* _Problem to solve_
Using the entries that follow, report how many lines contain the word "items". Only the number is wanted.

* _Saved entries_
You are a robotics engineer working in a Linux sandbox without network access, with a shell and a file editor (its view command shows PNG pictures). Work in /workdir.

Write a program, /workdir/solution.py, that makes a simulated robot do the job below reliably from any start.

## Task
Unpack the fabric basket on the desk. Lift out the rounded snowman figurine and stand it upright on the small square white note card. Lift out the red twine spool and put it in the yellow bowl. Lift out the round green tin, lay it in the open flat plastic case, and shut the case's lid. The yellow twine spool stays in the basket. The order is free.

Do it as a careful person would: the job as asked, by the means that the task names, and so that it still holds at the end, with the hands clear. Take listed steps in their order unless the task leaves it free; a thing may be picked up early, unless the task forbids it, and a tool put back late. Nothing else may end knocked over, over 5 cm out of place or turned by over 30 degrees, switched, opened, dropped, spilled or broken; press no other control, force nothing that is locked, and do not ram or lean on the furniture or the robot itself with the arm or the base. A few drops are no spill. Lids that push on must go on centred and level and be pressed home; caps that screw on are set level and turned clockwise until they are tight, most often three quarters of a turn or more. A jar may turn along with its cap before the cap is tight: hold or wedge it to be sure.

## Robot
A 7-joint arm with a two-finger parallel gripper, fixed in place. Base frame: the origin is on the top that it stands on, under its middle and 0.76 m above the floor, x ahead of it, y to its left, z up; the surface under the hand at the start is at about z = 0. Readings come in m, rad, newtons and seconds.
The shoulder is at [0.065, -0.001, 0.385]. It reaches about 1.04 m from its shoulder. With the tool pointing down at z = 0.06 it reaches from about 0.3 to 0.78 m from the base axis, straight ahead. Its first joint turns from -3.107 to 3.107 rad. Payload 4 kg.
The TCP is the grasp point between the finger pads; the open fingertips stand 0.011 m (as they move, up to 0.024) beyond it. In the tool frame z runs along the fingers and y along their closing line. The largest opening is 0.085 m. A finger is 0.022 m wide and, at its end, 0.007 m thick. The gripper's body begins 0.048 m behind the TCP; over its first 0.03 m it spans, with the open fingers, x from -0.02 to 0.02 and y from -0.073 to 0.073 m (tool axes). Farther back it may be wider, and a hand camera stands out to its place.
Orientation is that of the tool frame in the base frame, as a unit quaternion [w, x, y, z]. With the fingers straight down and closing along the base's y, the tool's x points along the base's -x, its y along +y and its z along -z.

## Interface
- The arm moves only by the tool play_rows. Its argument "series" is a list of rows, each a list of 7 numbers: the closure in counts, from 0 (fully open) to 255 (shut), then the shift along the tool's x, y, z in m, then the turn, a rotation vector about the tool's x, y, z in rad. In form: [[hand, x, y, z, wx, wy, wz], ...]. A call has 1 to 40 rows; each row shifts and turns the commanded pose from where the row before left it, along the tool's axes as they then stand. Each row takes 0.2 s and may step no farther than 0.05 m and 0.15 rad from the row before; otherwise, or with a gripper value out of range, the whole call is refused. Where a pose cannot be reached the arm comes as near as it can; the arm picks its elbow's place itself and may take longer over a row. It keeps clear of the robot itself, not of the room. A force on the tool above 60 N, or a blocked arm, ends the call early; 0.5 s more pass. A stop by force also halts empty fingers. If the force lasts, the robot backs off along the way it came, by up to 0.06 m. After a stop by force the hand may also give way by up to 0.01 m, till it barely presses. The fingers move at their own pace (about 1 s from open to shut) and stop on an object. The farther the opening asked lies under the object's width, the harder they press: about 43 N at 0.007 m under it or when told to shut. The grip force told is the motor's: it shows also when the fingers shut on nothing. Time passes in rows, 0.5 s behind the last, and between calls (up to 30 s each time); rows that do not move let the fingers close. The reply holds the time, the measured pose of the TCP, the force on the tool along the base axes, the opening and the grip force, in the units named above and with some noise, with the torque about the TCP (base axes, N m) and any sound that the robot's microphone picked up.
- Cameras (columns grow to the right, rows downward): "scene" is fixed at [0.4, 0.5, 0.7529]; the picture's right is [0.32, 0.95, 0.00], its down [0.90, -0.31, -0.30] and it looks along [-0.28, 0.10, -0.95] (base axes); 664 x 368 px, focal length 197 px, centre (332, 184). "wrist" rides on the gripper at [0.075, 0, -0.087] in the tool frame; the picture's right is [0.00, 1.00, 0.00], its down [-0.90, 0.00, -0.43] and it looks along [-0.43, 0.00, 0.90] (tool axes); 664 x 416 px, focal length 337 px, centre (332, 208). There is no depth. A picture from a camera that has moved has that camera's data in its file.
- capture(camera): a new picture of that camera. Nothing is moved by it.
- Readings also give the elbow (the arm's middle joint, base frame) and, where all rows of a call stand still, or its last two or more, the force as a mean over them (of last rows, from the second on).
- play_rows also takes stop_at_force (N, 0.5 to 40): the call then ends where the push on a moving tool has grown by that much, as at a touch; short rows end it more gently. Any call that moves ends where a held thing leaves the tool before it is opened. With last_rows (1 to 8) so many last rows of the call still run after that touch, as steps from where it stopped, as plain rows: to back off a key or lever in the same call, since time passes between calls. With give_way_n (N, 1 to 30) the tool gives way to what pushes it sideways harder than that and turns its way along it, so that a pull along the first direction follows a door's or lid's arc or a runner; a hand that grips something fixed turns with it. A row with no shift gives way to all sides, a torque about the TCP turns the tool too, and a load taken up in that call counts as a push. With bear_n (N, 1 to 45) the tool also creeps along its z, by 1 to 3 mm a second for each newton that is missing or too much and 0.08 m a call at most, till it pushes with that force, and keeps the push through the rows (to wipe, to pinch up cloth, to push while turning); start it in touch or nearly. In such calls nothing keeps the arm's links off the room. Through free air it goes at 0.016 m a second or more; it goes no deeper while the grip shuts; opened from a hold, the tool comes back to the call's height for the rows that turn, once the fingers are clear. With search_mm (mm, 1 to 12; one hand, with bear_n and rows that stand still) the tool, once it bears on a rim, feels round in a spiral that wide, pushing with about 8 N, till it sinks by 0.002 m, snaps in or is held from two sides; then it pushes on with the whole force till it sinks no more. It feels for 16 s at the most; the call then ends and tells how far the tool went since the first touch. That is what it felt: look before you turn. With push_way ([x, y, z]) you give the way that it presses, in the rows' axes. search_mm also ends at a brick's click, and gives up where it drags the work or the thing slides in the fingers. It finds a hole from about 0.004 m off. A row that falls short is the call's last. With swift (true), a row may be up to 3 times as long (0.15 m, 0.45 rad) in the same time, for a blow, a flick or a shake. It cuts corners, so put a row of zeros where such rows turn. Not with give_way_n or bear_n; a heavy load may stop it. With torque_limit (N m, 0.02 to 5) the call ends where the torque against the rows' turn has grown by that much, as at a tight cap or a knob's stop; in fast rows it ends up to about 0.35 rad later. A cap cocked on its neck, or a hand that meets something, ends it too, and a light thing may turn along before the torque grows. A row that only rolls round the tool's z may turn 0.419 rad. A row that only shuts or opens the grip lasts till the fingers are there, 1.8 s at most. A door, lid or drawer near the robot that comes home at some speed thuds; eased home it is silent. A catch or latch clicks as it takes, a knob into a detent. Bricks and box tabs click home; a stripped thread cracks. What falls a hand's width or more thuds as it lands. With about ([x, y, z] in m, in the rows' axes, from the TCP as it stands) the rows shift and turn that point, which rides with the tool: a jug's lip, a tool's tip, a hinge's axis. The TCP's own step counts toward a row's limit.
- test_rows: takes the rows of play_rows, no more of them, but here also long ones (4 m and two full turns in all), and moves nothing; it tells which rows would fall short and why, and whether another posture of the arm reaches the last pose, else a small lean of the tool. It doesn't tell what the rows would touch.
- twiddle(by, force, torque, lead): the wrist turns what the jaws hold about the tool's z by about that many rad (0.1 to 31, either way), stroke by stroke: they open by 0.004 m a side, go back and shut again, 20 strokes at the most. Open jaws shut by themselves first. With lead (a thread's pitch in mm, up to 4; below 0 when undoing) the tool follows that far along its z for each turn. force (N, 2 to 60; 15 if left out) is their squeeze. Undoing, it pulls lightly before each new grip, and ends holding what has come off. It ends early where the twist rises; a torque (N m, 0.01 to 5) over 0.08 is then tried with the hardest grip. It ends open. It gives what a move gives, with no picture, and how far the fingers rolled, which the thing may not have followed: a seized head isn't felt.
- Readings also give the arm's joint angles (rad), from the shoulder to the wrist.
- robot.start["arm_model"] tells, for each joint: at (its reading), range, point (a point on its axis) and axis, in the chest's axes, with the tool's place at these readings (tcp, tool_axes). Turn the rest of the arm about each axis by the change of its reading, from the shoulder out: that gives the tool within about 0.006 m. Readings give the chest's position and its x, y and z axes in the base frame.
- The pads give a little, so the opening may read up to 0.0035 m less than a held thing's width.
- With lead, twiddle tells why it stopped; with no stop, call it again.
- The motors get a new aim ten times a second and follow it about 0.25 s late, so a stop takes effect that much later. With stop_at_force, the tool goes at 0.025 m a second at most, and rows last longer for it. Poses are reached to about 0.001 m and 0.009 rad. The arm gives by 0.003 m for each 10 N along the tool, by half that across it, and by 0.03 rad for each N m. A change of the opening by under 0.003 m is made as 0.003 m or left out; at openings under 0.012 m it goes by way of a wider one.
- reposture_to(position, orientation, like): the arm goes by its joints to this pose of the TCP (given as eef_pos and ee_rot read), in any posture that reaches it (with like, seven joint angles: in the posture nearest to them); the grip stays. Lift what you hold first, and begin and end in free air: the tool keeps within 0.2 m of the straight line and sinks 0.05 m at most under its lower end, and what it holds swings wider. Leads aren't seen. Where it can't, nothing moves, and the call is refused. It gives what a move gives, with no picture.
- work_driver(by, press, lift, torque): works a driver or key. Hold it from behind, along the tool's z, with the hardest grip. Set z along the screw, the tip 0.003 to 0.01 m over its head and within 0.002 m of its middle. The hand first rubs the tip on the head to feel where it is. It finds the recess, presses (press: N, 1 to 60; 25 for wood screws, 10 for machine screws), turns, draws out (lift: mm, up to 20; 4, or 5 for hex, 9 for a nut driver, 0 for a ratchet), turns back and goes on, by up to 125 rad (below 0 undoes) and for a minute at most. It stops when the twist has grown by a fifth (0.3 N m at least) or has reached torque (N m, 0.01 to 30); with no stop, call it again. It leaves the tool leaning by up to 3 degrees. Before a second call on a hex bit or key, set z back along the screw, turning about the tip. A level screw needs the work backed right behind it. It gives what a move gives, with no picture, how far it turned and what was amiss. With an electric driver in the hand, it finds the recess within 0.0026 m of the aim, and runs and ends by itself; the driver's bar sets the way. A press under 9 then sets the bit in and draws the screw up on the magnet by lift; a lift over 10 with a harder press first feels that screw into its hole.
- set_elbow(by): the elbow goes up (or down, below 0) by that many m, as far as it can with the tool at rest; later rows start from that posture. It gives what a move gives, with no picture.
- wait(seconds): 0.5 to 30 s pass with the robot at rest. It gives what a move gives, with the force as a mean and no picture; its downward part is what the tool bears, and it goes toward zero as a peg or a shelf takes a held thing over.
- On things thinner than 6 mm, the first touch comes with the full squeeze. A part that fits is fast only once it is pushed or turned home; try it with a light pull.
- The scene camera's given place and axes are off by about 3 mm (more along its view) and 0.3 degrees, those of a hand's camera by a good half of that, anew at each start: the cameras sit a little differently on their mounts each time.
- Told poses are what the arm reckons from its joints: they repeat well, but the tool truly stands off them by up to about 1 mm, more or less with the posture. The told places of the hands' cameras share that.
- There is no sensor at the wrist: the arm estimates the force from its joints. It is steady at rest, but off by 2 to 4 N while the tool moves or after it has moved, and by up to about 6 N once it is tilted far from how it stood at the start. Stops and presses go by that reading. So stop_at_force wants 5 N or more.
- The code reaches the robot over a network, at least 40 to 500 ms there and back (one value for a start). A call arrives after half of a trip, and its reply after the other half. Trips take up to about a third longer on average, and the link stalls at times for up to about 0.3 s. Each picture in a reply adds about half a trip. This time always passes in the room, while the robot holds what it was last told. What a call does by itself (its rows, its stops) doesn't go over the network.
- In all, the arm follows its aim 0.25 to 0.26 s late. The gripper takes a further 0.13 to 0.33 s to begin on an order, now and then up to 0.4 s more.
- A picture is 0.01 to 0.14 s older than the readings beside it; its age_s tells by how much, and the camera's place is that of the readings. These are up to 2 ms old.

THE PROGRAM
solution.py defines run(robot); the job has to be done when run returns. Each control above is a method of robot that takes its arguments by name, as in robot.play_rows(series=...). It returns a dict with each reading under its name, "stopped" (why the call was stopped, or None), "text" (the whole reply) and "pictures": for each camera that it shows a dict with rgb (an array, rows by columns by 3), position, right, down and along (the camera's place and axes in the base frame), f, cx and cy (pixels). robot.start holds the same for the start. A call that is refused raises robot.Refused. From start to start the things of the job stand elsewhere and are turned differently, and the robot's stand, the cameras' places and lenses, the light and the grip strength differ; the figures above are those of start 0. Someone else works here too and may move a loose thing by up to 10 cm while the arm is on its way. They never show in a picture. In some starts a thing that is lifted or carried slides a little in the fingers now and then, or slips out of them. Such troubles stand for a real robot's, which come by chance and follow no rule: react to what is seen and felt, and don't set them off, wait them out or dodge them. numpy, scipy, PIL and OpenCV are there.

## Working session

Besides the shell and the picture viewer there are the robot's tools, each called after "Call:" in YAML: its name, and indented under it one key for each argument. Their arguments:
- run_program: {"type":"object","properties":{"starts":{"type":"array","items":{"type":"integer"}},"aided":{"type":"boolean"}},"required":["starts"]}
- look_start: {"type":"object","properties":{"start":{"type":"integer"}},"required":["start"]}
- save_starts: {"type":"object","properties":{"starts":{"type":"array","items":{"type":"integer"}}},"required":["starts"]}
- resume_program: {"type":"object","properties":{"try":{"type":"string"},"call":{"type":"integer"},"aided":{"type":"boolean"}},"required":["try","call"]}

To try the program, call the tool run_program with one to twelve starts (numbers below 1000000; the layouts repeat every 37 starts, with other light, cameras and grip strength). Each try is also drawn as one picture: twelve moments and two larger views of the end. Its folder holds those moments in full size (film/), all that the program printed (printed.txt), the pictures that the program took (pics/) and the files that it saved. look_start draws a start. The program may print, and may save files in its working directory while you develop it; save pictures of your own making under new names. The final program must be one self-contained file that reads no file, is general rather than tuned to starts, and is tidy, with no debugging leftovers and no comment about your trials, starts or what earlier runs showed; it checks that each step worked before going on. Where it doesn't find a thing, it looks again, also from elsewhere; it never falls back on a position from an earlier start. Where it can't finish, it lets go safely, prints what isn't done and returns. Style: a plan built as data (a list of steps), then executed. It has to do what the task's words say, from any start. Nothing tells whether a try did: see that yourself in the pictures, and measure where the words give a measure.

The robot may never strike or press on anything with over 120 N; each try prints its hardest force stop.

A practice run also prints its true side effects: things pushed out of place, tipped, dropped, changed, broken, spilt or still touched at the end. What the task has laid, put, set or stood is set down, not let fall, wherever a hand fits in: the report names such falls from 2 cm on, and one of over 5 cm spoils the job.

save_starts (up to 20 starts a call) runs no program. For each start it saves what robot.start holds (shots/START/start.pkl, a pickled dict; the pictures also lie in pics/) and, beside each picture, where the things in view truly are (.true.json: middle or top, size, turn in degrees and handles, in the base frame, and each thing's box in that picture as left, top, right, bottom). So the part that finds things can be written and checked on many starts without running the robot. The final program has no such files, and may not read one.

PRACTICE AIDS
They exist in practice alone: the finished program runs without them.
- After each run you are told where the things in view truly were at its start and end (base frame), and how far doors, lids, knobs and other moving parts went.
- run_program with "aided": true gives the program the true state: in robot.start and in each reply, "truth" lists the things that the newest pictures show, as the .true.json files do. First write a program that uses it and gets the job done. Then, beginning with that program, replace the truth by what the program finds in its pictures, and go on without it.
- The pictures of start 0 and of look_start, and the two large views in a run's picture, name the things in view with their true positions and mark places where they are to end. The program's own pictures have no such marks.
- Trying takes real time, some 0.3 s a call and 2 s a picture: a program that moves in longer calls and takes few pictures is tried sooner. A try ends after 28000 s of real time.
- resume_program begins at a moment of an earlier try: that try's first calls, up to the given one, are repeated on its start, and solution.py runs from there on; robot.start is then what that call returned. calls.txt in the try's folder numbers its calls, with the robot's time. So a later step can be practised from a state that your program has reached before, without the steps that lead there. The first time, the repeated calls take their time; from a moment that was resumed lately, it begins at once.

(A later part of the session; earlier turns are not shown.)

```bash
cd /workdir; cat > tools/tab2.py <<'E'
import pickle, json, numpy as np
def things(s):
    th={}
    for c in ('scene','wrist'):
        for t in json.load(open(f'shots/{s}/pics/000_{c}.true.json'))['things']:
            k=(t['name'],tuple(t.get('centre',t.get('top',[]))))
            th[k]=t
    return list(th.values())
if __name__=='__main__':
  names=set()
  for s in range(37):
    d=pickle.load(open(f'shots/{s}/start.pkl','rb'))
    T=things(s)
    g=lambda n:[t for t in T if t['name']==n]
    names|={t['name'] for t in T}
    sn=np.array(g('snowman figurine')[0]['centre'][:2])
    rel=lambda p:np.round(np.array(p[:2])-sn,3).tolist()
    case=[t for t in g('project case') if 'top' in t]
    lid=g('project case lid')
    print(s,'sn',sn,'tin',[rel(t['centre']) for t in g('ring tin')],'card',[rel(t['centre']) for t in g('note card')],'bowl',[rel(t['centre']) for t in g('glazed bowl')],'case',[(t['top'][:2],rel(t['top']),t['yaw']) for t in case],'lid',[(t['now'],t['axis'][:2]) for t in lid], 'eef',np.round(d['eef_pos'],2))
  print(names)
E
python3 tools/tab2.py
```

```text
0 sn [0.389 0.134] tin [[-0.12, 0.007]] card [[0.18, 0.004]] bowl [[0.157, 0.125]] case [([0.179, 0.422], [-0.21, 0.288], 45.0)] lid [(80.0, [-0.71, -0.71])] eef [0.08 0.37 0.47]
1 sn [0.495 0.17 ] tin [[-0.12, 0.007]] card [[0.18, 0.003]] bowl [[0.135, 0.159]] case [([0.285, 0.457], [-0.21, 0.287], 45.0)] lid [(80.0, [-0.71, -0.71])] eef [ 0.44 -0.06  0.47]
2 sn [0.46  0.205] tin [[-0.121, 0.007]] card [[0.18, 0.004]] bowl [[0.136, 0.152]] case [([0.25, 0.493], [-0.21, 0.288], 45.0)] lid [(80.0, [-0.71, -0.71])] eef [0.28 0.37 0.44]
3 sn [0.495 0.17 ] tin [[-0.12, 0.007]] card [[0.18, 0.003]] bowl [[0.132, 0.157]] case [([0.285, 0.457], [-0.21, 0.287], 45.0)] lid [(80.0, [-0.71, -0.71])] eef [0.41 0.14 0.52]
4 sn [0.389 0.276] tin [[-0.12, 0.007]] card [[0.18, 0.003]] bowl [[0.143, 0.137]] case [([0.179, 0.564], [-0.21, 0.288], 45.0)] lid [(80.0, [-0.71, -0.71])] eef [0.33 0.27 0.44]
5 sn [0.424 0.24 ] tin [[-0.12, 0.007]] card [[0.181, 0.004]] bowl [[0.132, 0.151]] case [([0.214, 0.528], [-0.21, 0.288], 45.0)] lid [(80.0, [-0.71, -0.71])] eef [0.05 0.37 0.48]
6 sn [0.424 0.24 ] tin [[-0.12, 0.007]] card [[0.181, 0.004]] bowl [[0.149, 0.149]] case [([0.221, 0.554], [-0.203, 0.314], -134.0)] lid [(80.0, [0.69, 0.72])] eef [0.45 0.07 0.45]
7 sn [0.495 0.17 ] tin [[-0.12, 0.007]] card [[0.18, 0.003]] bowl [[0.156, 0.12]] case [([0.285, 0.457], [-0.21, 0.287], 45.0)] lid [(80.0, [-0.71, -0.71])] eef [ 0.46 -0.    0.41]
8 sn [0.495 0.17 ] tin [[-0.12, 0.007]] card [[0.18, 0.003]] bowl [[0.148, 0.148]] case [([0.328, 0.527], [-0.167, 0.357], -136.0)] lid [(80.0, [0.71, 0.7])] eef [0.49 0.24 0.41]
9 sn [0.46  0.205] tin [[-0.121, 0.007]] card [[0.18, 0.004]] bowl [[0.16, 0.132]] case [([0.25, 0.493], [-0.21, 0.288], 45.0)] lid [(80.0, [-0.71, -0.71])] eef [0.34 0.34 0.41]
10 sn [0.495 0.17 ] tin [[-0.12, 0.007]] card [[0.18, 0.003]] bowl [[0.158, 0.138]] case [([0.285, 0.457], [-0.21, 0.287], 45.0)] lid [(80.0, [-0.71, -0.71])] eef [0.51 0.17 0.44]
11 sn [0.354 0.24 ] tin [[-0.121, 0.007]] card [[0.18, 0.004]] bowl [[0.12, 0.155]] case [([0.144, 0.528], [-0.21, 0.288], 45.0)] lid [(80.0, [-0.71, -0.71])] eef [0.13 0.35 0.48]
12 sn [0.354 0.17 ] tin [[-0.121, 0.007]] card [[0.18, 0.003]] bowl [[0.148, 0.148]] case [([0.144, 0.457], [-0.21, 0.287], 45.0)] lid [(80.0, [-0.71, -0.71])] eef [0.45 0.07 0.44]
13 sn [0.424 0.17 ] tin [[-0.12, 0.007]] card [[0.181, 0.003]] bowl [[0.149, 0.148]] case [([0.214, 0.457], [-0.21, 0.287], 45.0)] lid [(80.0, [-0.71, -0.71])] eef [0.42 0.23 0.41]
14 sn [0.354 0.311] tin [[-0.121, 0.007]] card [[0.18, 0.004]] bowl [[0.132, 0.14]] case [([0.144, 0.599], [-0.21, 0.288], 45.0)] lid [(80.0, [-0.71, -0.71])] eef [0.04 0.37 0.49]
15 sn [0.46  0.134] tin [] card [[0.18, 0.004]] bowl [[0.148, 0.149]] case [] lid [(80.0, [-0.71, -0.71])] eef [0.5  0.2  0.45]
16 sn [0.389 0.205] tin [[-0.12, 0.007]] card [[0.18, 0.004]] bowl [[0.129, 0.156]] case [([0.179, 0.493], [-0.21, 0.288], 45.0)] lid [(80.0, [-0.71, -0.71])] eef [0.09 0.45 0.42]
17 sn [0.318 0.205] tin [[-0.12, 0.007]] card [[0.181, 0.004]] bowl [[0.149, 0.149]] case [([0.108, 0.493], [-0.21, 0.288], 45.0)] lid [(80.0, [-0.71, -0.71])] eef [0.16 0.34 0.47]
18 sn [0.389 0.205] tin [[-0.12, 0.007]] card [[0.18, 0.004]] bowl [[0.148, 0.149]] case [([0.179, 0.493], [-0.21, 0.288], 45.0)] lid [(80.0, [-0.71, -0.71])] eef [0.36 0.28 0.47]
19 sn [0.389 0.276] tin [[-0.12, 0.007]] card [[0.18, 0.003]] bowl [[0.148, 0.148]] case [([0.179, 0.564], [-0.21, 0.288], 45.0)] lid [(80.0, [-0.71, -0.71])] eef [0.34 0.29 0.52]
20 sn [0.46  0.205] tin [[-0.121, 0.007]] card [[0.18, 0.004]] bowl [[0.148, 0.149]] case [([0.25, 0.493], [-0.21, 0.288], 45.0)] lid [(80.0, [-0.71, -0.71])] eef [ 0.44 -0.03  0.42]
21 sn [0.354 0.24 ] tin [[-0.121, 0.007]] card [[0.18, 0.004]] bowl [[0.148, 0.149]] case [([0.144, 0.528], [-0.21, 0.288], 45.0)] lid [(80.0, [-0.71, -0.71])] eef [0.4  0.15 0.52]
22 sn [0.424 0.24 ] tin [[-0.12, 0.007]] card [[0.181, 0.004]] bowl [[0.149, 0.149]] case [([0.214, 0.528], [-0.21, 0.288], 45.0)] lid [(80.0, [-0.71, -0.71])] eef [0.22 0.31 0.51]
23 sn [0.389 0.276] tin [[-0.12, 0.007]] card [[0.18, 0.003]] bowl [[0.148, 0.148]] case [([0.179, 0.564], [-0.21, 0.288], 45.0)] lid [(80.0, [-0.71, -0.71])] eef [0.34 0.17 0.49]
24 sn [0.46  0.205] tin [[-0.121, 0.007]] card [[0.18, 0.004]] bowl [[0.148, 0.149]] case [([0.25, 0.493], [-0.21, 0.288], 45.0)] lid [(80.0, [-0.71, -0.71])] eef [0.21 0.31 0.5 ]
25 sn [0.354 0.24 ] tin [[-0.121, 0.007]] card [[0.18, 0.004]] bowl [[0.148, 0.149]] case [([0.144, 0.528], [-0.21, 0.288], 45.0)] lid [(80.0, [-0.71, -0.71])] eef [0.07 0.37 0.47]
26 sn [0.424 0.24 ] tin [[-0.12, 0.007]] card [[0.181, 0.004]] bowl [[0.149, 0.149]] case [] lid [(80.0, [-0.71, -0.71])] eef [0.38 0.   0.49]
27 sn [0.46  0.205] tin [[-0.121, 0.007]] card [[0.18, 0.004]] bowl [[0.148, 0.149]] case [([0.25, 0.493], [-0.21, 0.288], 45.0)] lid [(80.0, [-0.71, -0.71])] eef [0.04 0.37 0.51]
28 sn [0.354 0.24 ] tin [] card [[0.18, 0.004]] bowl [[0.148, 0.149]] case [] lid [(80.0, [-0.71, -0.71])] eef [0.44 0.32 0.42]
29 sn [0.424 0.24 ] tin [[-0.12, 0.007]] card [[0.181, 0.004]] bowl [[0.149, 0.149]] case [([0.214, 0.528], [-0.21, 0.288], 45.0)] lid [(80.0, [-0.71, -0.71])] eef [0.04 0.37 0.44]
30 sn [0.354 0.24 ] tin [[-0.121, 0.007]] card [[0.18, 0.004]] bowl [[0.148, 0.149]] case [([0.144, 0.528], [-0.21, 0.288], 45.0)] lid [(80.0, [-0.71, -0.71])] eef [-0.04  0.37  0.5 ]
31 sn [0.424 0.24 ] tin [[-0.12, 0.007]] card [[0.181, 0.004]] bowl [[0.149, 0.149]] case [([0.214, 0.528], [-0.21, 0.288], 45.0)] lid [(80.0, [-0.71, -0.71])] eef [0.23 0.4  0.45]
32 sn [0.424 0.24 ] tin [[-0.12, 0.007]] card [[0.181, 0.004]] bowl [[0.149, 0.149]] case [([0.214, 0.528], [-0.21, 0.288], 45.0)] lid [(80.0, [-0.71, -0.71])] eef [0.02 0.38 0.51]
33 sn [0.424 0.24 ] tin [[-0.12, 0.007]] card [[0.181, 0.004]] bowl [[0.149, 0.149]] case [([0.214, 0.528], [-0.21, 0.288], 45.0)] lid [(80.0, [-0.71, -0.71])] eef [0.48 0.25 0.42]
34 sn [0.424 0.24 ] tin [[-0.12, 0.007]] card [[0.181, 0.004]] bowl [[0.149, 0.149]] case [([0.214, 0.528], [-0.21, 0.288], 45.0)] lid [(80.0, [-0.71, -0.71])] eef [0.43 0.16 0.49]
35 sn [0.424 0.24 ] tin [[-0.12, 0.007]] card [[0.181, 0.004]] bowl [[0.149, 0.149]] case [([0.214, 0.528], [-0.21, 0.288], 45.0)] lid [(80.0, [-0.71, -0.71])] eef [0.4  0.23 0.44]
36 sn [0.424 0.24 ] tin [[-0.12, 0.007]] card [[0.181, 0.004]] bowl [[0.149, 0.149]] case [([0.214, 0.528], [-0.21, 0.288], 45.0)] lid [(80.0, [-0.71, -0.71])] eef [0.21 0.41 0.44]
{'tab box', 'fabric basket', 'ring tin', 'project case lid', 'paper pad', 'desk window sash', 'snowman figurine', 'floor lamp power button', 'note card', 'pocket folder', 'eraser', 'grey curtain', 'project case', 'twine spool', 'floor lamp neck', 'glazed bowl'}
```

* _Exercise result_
2